Perhaps the Woah will disappear as quickly as my residency in the land of “being with it!’ I’ll probably never know…and I’m okay with that!

Middle School Food Intake

April 10, 2019

WORDS FROM W.W.                                                 April 10, 2019

                              

“Sam, what’s this?” I pointed to the food and drink he had taken out of his backpack and placed on the desk in front of him.

“Breakfast!”

“An Arizona Ice Tea, a fruit roll-up, and a bag of cookies?” I reply with confusion etched across my face.

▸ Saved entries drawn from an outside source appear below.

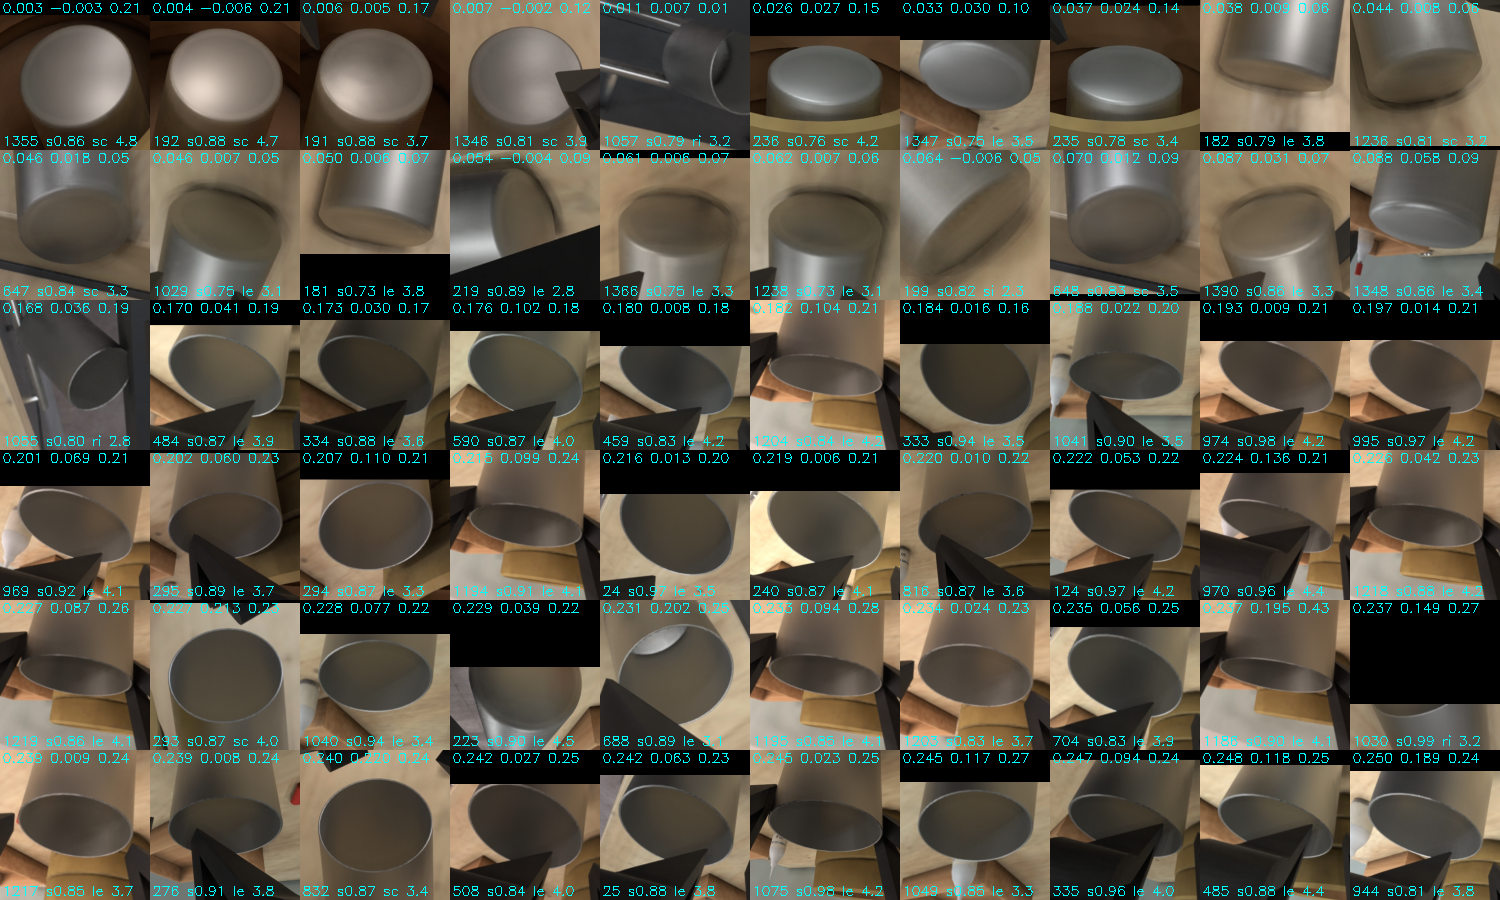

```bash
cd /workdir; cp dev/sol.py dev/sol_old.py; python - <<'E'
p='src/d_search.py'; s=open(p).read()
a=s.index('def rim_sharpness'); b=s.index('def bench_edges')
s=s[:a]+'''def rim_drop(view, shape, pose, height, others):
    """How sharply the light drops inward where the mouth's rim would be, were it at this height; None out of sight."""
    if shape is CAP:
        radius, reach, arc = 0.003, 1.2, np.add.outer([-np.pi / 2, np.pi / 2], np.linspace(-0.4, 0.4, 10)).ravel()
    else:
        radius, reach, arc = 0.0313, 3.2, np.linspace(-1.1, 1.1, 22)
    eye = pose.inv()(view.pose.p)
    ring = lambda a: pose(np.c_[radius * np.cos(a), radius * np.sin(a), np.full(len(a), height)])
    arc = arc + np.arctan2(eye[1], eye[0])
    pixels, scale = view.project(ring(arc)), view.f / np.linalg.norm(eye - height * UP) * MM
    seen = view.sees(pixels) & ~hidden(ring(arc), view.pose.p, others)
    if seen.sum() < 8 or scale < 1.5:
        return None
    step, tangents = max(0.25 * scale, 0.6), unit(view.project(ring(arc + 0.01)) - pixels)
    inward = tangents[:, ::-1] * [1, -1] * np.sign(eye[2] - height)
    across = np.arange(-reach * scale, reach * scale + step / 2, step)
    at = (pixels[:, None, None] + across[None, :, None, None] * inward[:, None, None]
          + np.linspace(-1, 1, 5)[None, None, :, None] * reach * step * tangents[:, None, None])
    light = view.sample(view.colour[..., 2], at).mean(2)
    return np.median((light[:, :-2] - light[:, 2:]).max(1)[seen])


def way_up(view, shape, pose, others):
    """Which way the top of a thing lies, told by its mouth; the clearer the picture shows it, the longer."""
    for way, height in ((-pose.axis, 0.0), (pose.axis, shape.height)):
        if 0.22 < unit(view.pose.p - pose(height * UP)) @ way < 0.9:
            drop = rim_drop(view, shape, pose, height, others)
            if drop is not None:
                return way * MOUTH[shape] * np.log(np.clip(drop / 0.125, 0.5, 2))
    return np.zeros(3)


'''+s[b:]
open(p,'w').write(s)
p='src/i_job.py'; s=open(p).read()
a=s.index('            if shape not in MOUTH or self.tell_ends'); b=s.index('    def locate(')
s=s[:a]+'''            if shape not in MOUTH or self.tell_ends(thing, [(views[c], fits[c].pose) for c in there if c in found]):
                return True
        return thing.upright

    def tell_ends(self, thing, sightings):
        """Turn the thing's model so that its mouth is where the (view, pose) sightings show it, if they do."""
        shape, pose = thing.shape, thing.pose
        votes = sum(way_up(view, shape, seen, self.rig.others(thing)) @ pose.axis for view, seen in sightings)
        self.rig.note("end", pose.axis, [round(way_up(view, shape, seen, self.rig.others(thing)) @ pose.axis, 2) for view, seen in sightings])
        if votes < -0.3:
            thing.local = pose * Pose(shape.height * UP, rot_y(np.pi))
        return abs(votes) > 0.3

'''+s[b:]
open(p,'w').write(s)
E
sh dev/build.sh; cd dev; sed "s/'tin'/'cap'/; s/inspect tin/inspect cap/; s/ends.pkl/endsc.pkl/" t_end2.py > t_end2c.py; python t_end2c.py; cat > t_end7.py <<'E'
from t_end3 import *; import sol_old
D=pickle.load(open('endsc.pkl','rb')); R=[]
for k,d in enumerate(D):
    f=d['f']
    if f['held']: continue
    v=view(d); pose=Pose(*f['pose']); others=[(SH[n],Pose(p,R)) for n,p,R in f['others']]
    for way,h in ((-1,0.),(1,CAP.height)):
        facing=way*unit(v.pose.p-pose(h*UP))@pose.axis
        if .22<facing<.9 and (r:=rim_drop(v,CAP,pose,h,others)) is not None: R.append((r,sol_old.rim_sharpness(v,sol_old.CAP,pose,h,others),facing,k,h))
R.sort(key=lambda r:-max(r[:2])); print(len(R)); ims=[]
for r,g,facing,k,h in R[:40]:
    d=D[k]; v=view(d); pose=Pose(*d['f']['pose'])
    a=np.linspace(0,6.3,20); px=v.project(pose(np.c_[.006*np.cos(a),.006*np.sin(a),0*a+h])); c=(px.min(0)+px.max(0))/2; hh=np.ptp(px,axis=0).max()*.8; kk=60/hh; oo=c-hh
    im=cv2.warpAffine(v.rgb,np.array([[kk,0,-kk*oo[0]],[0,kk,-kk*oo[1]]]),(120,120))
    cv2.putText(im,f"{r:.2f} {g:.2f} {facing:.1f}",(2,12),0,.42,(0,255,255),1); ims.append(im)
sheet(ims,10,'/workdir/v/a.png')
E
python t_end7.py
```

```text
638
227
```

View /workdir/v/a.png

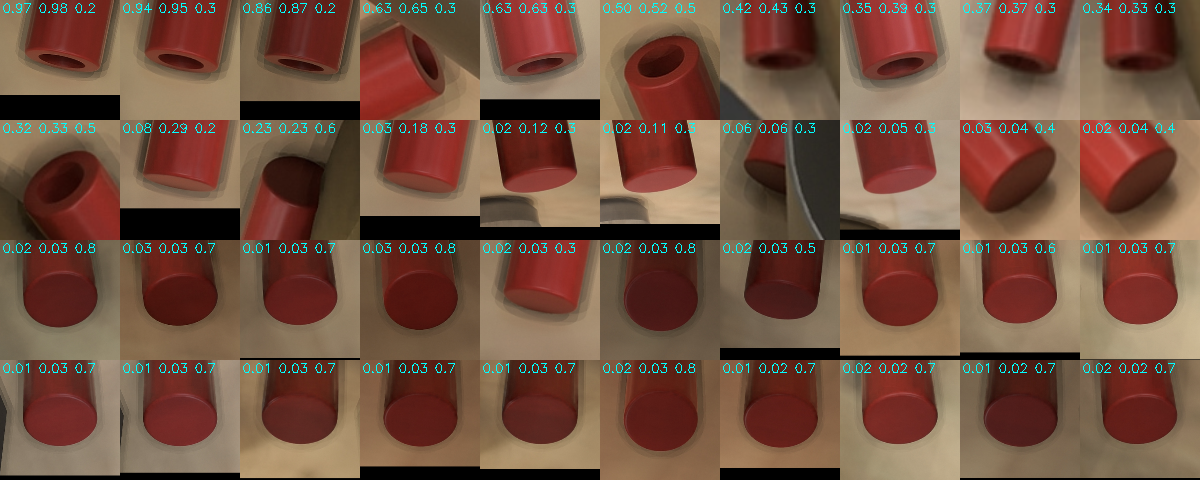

He nodded his head and looked at me, searching for some reason why I seemed unreasonable. I was substitute teaching in a 6th Grade class and what I didn’t realize was that the treasures now in full display mode on Sam’s desk happened to be what he had every morning in this class. Sometimes a sleeve of Ritz Crackers or chocolate-covered mini-donuts were on the menu instead of cookies, and Gummy Bears instead of a fruit roll-up, but that’s it!

“You didn’t have time to eat at home?”

“No! I never do!”

“Nutritious breakfast there, big guy!”

He smiled back at me as a Chips Ahoy disappeared into his mouth. 

Being around middle schoolers these past few years has brought back the memories of what I would consume at school when I ran the halls of Williamstown Junior High/Senior High School as a 7th grader. Back in those days, before technology took over, my parents would give me money to buy “lunch tickets”. In the school cafeteria a student handed in a lunch ticket and proceeded to have unappetizing food plopped on the tray by scowling ladies wearing hairnets. Lunch was an ordeal. There were no chefs serving fine cuisine there. In fact, the weekly menu came out ahead of time so students would know what unrecognizable food items had been placed on their trays. 

Williamstown also had candy machines in its hallways and I remember selling my lunch tickets at a discount for hard cash…er, coins to jam into the candy machine. PayDays were my lunch of choice!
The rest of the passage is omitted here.